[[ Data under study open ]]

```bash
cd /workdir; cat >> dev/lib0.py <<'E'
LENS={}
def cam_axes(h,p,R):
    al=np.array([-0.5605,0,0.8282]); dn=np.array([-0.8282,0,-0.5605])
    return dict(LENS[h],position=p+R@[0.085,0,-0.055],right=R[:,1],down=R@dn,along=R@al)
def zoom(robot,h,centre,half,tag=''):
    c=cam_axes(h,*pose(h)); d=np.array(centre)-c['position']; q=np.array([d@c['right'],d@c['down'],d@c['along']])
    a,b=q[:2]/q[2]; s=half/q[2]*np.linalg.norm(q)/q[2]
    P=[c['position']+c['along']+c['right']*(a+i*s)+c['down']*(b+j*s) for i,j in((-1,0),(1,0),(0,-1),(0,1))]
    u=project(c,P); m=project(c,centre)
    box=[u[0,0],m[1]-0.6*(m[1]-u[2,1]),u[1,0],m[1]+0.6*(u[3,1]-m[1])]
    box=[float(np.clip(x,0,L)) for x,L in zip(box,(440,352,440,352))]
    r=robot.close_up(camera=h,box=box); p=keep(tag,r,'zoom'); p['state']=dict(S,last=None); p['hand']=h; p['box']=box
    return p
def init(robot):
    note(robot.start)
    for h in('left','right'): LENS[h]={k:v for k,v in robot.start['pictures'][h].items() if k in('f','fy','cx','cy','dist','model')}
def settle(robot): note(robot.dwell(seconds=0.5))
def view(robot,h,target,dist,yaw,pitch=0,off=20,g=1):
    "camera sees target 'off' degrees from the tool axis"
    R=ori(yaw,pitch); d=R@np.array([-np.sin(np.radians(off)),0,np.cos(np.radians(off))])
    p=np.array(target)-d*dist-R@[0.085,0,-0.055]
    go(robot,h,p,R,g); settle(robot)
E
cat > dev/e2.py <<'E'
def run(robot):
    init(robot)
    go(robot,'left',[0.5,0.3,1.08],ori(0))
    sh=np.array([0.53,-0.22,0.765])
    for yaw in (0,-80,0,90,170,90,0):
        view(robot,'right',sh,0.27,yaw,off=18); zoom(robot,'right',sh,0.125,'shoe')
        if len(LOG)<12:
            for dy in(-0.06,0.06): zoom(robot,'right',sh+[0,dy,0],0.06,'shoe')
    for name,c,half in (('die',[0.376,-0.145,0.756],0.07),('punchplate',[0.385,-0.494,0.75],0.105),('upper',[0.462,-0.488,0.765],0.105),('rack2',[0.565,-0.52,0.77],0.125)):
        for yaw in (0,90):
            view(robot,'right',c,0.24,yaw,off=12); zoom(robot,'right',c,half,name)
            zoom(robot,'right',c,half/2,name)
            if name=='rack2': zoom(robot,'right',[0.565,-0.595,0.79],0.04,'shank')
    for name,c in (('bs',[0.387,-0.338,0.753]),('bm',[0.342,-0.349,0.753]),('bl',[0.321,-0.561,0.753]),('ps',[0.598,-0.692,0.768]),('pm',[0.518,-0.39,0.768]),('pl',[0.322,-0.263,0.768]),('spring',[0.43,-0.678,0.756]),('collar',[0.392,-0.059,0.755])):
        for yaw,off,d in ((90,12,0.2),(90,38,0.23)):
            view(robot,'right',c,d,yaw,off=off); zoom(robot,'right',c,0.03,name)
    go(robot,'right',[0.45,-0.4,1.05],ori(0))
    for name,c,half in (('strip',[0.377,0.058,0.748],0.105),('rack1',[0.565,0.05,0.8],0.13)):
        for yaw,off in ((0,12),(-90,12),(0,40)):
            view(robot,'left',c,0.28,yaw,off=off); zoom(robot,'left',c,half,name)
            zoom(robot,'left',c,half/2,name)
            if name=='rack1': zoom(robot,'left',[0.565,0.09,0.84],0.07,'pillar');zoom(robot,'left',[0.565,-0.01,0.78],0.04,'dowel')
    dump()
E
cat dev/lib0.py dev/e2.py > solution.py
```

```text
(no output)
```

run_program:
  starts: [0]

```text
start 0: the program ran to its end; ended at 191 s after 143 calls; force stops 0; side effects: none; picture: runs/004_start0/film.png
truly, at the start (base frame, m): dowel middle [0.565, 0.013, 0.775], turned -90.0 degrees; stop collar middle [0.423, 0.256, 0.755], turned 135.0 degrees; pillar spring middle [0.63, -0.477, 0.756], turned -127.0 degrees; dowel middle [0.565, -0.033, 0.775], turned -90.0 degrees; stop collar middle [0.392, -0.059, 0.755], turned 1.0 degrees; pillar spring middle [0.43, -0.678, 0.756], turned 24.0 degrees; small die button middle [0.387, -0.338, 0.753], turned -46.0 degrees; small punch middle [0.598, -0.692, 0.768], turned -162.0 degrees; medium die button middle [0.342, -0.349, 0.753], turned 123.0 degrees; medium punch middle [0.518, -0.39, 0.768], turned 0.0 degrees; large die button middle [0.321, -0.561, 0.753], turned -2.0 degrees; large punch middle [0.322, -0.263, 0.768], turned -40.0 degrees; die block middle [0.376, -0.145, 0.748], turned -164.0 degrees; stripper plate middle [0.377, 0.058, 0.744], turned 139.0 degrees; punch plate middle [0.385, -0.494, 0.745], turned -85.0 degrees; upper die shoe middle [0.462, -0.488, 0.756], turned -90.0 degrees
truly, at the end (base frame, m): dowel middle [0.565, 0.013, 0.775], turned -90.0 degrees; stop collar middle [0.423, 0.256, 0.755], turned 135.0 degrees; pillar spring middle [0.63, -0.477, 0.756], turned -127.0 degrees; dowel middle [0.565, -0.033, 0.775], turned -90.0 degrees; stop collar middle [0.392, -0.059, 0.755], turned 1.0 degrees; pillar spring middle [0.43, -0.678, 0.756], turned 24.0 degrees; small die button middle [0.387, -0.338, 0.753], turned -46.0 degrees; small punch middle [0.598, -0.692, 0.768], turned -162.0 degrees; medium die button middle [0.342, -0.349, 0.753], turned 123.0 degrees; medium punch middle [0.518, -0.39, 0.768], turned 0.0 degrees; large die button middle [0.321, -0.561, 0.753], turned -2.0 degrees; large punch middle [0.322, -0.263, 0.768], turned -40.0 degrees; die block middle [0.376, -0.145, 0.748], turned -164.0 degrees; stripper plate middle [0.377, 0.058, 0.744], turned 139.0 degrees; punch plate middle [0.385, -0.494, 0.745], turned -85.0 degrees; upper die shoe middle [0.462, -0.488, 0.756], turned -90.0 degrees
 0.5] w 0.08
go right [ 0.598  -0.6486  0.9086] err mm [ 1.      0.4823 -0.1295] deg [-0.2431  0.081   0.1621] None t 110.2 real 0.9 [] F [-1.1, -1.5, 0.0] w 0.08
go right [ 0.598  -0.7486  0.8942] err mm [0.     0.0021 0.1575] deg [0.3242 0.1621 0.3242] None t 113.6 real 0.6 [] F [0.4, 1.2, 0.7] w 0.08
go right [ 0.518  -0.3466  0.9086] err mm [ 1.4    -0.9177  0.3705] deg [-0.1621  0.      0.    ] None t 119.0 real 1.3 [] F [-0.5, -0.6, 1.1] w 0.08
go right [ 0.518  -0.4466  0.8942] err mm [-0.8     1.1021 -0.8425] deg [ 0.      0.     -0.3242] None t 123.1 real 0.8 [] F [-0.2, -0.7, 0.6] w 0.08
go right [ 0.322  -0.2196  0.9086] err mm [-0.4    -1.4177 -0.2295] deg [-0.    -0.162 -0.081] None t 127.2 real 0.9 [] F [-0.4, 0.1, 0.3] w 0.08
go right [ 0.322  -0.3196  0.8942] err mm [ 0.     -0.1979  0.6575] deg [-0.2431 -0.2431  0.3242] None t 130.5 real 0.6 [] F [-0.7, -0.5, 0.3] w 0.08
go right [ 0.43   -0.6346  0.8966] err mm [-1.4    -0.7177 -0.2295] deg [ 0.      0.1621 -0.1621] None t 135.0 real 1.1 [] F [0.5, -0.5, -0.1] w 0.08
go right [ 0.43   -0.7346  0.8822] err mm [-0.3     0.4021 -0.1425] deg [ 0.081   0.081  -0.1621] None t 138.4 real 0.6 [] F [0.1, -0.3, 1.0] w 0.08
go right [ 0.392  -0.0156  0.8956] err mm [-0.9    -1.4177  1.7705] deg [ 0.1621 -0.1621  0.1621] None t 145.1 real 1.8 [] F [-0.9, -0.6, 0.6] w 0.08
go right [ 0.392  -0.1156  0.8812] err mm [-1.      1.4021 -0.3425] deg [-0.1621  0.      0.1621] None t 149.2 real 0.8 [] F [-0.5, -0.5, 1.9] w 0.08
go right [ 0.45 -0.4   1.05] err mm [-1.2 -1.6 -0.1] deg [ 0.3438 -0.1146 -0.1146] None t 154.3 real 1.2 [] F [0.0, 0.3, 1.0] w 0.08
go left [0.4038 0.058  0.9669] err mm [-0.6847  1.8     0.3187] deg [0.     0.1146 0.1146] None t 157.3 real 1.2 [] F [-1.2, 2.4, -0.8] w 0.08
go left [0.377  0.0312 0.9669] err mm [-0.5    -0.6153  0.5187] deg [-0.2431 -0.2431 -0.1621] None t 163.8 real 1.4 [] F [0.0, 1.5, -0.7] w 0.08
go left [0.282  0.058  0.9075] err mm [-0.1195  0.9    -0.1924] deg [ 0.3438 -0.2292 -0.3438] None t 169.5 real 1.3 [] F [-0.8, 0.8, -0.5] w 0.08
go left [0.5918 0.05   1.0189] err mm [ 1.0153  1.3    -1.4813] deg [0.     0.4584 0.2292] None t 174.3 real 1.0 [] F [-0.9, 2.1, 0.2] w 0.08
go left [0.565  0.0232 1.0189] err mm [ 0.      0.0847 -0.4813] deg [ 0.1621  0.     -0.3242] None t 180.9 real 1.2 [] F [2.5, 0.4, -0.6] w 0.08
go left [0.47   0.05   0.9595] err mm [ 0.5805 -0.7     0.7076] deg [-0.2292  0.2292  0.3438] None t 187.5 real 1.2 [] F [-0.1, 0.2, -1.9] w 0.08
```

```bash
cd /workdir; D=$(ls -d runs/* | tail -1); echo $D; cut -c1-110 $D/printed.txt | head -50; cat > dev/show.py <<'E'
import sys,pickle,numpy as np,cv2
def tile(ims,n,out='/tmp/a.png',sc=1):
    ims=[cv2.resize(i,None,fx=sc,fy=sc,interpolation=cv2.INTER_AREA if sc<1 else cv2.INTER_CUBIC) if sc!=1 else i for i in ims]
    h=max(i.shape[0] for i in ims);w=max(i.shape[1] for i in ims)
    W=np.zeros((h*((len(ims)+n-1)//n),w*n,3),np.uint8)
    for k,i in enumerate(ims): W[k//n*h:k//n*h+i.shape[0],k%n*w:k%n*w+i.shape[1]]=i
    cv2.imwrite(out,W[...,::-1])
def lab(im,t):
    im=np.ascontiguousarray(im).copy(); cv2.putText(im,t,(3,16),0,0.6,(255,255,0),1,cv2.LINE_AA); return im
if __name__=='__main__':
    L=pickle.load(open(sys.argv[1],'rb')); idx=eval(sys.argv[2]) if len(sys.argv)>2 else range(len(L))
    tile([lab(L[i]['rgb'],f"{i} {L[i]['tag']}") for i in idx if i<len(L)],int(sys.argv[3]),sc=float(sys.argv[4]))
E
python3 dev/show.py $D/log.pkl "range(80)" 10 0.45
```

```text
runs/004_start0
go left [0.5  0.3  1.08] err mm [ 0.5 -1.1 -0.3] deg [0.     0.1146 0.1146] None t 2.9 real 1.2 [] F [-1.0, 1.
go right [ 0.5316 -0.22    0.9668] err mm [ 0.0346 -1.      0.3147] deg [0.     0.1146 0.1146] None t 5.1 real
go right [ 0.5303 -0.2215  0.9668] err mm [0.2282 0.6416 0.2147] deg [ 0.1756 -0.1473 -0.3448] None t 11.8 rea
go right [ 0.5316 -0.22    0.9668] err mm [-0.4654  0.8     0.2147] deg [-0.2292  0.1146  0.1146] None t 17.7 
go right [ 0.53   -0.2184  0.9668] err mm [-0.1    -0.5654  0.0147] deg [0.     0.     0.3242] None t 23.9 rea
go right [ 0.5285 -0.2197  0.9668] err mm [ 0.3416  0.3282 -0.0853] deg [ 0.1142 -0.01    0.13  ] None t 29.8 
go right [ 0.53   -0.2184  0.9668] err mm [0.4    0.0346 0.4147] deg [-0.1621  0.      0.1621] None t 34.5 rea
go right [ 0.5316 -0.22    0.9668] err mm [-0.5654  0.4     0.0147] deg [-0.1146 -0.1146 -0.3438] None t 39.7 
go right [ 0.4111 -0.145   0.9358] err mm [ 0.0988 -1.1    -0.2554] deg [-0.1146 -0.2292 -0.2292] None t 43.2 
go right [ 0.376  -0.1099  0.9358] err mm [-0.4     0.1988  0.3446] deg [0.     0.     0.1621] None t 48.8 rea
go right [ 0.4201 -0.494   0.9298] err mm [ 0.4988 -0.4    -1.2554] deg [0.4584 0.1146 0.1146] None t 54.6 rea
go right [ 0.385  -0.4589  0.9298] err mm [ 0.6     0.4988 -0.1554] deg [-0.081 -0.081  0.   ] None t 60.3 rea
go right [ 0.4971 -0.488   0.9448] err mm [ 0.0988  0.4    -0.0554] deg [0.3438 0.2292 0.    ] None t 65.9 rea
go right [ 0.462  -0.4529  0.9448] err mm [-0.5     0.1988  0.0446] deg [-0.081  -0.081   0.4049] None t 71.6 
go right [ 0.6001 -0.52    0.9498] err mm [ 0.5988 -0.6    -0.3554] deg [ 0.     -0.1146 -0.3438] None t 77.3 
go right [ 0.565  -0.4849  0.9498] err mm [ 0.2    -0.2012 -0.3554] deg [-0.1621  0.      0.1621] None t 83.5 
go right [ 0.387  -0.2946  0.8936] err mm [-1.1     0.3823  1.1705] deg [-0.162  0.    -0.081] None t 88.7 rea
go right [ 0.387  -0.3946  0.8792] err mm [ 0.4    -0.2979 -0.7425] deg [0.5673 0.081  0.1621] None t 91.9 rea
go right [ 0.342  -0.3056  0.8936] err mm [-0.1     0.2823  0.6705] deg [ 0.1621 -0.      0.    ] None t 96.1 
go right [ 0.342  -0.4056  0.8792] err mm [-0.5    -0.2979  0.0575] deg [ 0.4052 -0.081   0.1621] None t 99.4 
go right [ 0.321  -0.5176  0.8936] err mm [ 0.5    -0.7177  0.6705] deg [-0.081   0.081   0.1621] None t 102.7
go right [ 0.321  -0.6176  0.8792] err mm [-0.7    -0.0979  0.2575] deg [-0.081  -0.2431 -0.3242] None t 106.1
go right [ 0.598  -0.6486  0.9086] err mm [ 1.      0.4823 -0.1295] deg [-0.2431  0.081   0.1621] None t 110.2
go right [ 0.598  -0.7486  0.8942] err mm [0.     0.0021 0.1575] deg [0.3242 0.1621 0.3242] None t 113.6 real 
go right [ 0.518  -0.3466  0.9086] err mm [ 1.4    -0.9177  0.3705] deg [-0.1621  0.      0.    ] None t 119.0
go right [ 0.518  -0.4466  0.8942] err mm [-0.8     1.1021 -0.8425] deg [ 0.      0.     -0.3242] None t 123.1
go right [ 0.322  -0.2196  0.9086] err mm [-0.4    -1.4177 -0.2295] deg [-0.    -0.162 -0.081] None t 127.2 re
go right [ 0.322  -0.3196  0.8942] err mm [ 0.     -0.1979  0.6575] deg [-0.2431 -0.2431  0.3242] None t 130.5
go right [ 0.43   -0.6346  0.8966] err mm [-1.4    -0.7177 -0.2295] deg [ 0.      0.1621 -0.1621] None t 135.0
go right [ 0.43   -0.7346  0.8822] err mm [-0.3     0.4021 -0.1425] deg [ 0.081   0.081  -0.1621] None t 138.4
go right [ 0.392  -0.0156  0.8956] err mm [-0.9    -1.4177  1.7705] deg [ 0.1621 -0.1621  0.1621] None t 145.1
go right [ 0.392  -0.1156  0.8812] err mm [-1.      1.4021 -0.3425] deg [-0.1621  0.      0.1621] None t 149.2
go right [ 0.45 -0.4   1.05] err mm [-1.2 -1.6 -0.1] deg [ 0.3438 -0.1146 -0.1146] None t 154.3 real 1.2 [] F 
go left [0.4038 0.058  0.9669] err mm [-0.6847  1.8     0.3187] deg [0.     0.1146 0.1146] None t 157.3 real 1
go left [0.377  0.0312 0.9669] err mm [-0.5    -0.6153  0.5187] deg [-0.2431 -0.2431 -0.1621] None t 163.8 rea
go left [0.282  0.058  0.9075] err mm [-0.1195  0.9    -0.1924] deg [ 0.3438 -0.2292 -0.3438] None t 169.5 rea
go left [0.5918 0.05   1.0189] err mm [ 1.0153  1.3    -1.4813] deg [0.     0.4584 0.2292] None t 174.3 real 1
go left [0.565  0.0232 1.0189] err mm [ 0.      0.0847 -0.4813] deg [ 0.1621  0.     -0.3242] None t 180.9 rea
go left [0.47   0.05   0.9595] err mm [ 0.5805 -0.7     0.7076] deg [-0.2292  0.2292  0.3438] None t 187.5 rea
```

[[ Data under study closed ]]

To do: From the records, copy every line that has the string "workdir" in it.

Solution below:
cd /workdir; cat >> dev/lib0.py <<'E'
cd /workdir; D=$(ls -d runs/* | tail -1); echo $D; cut -c1-110 $D/printed.txt | head -50; cat > dev/show.py <<'E'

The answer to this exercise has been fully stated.